И замерла так, ожидая.

Глаза Иванова прожигали мое колено, хотя он вертел головой, делая вид, будто высматривает кого-то другого среди рядов. Все знали, что так положено, но никому ничего не угрожает.

– Максимова! – проговорил наконец доцент, вздохнув облегченно. – Решили?

– Ну, Виктор Викторович… Как вам сказать… Кое-что решила, кое-что не до конца…

Я специально ломалась, чтобы действие не казалось слишком срежиссированным.

– Иди, иди, – добродушно подгонял Иванов. – У доски разберемся, что не решила, вместе доделаем…

Держа перед собой скопированную Финашинскую работу, я встала у доски и взяла мел.

– Только не пиши снизу, – добавил невозмутимый доцент. – Задачи длинные, начинай повыше, чтобы на все хватило места…

* * *

Все получилось совершенно неожиданно в самом начале семестра, когда у нас только началась математика.

Никто ее, разумеется, не понимал – кроме Финашина – а доцент Иванов, который читал лекции и вел практику, безжалостно зверствовал, особенно доканывая всех огромными домашними заданиями.

На лекции каждый делал вид, что пишет, и их можно было как-то вытерпеть.
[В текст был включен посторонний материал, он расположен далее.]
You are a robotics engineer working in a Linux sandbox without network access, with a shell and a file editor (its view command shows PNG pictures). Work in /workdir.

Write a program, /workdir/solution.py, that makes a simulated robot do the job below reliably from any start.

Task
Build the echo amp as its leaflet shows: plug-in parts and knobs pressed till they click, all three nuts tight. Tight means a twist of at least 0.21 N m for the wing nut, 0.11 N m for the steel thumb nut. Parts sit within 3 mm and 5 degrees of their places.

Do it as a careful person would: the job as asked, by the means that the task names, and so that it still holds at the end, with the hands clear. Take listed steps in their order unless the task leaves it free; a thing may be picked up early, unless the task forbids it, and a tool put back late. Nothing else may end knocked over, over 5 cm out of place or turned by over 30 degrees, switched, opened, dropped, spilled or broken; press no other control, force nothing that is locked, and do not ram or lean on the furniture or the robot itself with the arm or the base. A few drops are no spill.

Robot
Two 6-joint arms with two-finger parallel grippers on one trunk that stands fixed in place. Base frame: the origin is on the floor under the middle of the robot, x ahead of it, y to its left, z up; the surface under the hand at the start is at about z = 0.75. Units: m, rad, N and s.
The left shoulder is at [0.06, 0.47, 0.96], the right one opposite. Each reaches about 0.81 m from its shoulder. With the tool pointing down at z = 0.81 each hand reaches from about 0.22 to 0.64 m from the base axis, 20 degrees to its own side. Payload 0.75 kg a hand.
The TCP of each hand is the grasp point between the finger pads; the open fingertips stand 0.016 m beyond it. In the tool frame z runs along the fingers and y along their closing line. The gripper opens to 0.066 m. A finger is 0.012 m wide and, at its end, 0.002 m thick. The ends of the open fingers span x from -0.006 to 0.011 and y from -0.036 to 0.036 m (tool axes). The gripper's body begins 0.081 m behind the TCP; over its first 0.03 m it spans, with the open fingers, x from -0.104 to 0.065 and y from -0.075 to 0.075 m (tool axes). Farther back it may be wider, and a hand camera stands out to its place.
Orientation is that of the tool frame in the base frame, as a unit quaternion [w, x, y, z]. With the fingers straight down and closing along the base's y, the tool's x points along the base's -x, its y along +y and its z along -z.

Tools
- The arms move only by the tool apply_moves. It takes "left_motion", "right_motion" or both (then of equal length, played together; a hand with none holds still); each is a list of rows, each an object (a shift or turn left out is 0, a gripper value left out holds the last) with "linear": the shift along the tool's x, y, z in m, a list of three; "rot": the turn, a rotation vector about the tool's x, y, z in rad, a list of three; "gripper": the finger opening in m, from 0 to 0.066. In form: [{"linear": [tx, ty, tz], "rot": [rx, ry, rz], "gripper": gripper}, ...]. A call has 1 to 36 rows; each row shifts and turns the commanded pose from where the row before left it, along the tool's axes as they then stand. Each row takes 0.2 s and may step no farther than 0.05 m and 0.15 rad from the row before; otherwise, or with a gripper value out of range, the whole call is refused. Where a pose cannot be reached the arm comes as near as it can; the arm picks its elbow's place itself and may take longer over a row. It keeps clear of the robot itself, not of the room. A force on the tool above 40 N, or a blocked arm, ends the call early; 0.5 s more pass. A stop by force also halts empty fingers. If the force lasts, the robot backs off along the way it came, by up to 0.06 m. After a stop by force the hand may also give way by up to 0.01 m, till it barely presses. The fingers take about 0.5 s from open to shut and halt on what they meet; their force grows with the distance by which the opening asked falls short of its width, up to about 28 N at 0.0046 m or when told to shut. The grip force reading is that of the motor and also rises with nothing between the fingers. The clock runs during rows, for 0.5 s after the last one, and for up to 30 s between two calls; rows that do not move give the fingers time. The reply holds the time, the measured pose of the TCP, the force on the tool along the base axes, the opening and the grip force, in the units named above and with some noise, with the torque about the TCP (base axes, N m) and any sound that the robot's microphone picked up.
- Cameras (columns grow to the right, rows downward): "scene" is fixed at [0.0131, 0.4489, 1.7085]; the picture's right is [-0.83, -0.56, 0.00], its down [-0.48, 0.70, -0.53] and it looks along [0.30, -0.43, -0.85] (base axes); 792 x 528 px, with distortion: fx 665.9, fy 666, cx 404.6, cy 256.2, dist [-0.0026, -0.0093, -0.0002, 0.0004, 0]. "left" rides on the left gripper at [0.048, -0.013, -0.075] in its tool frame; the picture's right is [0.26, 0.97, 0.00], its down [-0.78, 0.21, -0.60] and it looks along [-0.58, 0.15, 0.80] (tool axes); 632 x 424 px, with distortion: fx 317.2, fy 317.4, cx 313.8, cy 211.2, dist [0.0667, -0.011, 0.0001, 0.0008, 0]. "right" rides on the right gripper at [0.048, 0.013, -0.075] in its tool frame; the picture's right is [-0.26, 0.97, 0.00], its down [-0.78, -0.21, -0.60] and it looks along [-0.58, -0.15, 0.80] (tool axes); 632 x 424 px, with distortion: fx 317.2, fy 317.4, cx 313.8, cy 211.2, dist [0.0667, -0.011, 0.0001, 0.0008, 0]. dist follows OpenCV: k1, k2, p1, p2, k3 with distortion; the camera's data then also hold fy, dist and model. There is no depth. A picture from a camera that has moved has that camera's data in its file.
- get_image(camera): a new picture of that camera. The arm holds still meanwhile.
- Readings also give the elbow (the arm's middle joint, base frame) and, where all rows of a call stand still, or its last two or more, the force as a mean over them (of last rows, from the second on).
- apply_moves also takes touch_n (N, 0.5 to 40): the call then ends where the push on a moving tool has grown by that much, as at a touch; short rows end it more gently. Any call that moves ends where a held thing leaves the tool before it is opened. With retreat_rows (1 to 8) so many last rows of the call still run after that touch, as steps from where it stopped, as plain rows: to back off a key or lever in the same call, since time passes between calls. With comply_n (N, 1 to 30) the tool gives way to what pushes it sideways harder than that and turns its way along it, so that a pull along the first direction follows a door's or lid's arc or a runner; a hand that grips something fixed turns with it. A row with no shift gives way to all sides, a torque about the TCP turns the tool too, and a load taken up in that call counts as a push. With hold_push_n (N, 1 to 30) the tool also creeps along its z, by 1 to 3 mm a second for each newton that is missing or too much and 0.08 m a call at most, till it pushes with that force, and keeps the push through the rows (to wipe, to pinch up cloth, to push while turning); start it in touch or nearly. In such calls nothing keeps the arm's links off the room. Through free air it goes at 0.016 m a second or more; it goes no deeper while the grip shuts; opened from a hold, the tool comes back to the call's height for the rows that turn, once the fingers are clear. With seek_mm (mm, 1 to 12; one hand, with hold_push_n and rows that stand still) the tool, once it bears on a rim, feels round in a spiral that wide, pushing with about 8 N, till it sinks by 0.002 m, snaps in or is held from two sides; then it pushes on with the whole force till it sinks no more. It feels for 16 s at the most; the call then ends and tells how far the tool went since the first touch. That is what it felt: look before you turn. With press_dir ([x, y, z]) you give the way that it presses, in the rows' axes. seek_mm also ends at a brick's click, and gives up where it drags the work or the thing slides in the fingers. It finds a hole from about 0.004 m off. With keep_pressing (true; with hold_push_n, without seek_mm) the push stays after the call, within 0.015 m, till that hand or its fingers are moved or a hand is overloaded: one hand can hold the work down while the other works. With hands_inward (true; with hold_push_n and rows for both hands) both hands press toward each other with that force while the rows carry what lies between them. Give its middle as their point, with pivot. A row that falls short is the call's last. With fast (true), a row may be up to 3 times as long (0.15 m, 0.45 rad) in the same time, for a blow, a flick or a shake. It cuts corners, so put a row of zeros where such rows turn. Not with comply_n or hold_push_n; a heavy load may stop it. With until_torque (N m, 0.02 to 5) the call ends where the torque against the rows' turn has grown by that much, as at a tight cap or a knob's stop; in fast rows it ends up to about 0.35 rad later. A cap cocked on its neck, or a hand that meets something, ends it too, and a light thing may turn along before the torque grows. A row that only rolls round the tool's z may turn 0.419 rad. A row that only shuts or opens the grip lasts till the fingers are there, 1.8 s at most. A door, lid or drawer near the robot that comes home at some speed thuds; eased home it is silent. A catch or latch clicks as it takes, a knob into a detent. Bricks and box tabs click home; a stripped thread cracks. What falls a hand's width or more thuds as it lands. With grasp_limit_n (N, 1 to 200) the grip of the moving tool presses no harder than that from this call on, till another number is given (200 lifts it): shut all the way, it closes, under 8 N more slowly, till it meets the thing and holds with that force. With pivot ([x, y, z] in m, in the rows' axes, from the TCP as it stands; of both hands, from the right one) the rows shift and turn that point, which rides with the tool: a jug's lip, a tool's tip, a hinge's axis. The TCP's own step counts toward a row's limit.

На практике же никто не мог усидеть спокойно, опасаясь, что его вызовут к доске показывать эту самую домашнюю работу, за которую никто даже не брался.

Осень начала семестра выпала на удивление теплой, все мы – то есть девчонки, вчерашние школьницы – ходили на лекции почти что в одних трусах – но, вероятно, из остальных полуголых сокурсниц я оказалась все-таки самой полуголой. Точнее, на самой полуголой. а самой привлекательной со стороны изощренного эротомана.

Поскольку вытащив меня – несмотря на все сопротивление – к доске и увидев мои ляжки, Иванов как-то сразу растаял и присмирел. И не торопил меня с решением, в результате чего я провела у доски, тычась без понятий по его подсказкам, почти всю пару.

Довольный доцент, сияющий как кот при виде сметаны, никого больше не мучил.